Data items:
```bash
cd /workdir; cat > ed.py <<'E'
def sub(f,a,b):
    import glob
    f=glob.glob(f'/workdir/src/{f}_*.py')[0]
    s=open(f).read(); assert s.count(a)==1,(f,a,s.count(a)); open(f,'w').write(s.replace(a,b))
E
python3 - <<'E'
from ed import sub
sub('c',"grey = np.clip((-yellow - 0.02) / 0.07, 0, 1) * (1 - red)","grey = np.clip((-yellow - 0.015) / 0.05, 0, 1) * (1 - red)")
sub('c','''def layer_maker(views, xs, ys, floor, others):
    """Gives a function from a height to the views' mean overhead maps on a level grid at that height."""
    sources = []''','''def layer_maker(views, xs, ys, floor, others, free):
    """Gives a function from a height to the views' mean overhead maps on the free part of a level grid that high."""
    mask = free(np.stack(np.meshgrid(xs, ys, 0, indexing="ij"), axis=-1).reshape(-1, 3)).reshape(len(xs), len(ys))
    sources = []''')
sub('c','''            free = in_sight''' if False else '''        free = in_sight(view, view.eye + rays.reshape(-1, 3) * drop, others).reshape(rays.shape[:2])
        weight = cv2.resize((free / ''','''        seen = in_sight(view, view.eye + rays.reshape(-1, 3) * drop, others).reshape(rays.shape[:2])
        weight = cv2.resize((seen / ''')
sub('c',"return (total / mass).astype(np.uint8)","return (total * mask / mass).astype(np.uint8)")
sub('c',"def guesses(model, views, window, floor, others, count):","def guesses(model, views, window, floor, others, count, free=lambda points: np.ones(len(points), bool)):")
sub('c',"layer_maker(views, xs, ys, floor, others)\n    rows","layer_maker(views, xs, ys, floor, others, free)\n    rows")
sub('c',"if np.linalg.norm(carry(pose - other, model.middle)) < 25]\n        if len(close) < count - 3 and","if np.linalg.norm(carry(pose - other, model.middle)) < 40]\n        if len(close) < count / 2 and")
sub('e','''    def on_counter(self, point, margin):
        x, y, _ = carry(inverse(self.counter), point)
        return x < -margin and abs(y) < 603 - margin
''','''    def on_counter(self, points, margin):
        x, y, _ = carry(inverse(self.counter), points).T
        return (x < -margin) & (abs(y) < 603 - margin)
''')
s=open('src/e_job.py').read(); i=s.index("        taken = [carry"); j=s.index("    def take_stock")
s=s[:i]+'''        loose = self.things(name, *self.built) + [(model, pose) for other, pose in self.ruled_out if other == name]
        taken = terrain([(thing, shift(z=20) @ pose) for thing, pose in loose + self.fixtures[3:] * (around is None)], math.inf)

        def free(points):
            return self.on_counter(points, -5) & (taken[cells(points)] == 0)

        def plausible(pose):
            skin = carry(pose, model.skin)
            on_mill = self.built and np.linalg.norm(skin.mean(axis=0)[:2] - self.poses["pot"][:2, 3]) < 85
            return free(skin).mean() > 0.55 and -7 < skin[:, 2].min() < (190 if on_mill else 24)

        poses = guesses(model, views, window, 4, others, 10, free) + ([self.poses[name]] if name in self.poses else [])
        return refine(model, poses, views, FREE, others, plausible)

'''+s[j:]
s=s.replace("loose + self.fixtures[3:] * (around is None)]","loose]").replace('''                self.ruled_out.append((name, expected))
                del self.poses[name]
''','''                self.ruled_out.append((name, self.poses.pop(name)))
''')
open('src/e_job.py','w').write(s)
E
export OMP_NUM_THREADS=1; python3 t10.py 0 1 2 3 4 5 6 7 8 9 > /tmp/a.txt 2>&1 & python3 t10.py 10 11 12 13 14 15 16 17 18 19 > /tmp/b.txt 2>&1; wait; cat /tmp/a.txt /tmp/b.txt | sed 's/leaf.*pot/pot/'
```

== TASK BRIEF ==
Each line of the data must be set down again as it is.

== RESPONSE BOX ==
```bash
cd /workdir; cat > ed.py <<'E'
def sub(f,a,b):
    import glob
    f=glob.glob(f'/workdir/src/{f}_*.py')[0]
    s=open(f).read(); assert s.count(a)==1,(f,a,s.count(a)); open(f,'w').write(s.replace(a,b))
E
python3 - <<'E'
from ed import sub
sub('c',"grey = np.clip((-yellow - 0.02) / 0.07, 0, 1) * (1 - red)","grey = np.clip((-yellow - 0.015) / 0.05, 0, 1) * (1 - red)")
sub('c','''def layer_maker(views, xs, ys, floor, others):
    """Gives a function from a height to the views' mean overhead maps on a level grid at that height."""
    sources = []''','''def layer_maker(views, xs, ys, floor, others, free):
    """Gives a function from a height to the views' mean overhead maps on the free part of a level grid that high."""
    mask = free(np.stack(np.meshgrid(xs, ys, 0, indexing="ij"), axis=-1).reshape(-1, 3)).reshape(len(xs), len(ys))
    sources = []''')
sub('c','''            free = in_sight''' if False else '''        free = in_sight(view, view.eye + rays.reshape(-1, 3) * drop, others).reshape(rays.shape[:2])
        weight = cv2.resize((free / ''','''        seen = in_sight(view, view.eye + rays.reshape(-1, 3) * drop, others).reshape(rays.shape[:2])
        weight = cv2.resize((seen / ''')
sub('c',"return (total / mass).astype(np.uint8)","return (total * mask / mass).astype(np.uint8)")
sub('c',"def guesses(model, views, window, floor, others, count):","def guesses(model, views, window, floor, others, count, free=lambda points: np.ones(len(points), bool)):")
sub('c',"layer_maker(views, xs, ys, floor, others)\n    rows","layer_maker(views, xs, ys, floor, others, free)\n    rows")
sub('c',"if np.linalg.norm(carry(pose - other, model.middle)) < 25]\n        if len(close) < count - 3 and","if np.linalg.norm(carry(pose - other, model.middle)) < 40]\n        if len(close) < count / 2 and")
sub('e','''    def on_counter(self, point, margin):
        x, y, _ = carry(inverse(self.counter), point)
        return x < -margin and abs(y) < 603 - margin
''','''    def on_counter(self, points, margin):
        x, y, _ = carry(inverse(self.counter), points).T
        return (x < -margin) & (abs(y) < 603 - margin)
''')
s=open('src/e_job.py').read(); i=s.index("        taken = [carry"); j=s.index("    def take_stock")
s=s[:i]+'''        loose = self.things(name, *self.built) + [(model, pose) for other, pose in self.ruled_out if other == name]
        taken = terrain([(thing, shift(z=20) @ pose) for thing, pose in loose + self.fixtures[3:] * (around is None)], math.inf)

        def free(points):
            return self.on_counter(points, -5) & (taken[cells(points)] == 0)

        def plausible(pose):
            skin = carry(pose, model.skin)
            on_mill = self.built and np.linalg.norm(skin.mean(axis=0)[:2] - self.poses["pot"][:2, 3]) < 85
            return free(skin).mean() > 0.55 and -7 < skin[:, 2].min() < (190 if on_mill else 24)

        poses = guesses(model, views, window, 4, others, 10, free) + ([self.poses[name]] if name in self.poses else [])
        return refine(model, poses, views, FREE, others, plausible)

'''+s[j:]
s=s.replace("loose + self.fixtures[3:] * (around is None)]","loose]").replace('''                self.ruled_out.append((name, expected))
                del self.poses[name]
''','''                self.ruled_out.append((name, self.poses.pop(name)))
''')
open('src/e_job.py','w').write(s)
E
export OMP_NUM_THREADS=1; python3 t10.py 0 1 2 3 4 5 6 7 8 9 > /tmp/a.txt 2>&1 & python3 t10.py 10 11 12 13 14 15 16 17 18 19 > /tmp/b.txt 2>&1; wait; cat /tmp/a.txt /tmp/b.txt | sed 's/leaf.*pot/pot/'
```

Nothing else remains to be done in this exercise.